Special thanks to our dear sister Brenda for allowing me to publish this.

Preaching His Own Memorial Service

Anytime I do a service like this, I like to use the Bible of the person we are honoring, and base my talk on notes that they themselves wrote down in the pages of their Bible. That seems to me to be a way of allowing that person to commend to all of us, one last time, the things that meant most to them. And, assuming that the Bible is true when it says that believers who are absent from the body are in the presence of the Lord, it is a way they can exhort us one final time—from the very presence of the Lord, as it were—with respect to the realities that he or she now possesses.

When my own dad passed away unexpectedly three years ago, I did this same thing at his memorial service.
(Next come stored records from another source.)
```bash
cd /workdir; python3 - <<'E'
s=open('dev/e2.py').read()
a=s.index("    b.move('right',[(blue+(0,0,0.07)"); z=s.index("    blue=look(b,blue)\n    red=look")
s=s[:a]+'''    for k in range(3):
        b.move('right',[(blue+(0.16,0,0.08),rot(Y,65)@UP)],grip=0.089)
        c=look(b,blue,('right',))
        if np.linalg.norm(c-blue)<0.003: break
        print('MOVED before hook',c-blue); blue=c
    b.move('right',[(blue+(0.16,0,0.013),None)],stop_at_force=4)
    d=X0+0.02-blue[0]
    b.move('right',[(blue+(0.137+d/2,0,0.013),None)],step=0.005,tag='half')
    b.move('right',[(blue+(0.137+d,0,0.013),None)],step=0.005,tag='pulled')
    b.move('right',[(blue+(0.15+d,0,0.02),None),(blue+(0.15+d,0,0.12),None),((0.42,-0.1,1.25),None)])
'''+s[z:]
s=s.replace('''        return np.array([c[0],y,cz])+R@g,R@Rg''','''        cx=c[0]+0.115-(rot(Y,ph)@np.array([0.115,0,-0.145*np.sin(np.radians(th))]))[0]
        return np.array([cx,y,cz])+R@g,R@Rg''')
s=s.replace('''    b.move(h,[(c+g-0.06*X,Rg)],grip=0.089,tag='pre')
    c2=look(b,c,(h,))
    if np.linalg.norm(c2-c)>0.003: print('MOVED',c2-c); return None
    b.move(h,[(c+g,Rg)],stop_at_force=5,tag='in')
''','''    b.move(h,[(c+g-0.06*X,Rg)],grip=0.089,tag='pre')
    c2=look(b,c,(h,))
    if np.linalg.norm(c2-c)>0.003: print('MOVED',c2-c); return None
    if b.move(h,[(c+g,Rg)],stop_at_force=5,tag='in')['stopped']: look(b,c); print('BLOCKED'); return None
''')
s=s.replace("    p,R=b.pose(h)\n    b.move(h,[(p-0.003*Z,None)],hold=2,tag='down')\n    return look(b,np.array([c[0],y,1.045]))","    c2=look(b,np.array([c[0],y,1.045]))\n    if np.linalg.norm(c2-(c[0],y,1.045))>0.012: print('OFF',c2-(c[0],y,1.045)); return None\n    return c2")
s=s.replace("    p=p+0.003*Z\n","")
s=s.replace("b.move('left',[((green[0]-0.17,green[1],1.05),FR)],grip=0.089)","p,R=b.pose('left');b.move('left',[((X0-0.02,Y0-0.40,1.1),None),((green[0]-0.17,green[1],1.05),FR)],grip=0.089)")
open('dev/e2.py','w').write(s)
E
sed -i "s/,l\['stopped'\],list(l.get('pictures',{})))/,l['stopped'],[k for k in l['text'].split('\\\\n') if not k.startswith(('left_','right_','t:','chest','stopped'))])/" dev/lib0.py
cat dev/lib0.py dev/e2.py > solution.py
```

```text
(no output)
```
I took notes from his Bible, and really just allowed my dad to speak one last time to all of us about the things that meant most to him, and which he now possessed in beholding the face of the Lord Jesus.

As I turned through the pages of our brother Paul’s Bible, there was definitely a common theme in the notes that he took and the passages that he underlined and marked. And that theme is the two basic responses among humanity toward what the Bible calls “the Gospel”—literally, the “good news” of the salvation that comes through faith alone in the death of Jesus instead of sinners.

In other words, Paul gravitated toward God’s explanation of what Jesus’ death on the cross accomplished, and the only two ways that all people will ultimately respond to that explanation. And there is one passage in particular that evidently caught his attention that really crystalizes all of this. So, what I’d like to do is read that passage, give a few thoughts, and hopefully just allow our brother Paul Krueger to speak to us from the heart one last time.

“Anytime I do a service like this, I like to base my talk on notes that they themselves wrote down in the pages of their Bible. That seems to me to be a way of allowing that person to commend to all of us, one last time, the things that meant most to them.”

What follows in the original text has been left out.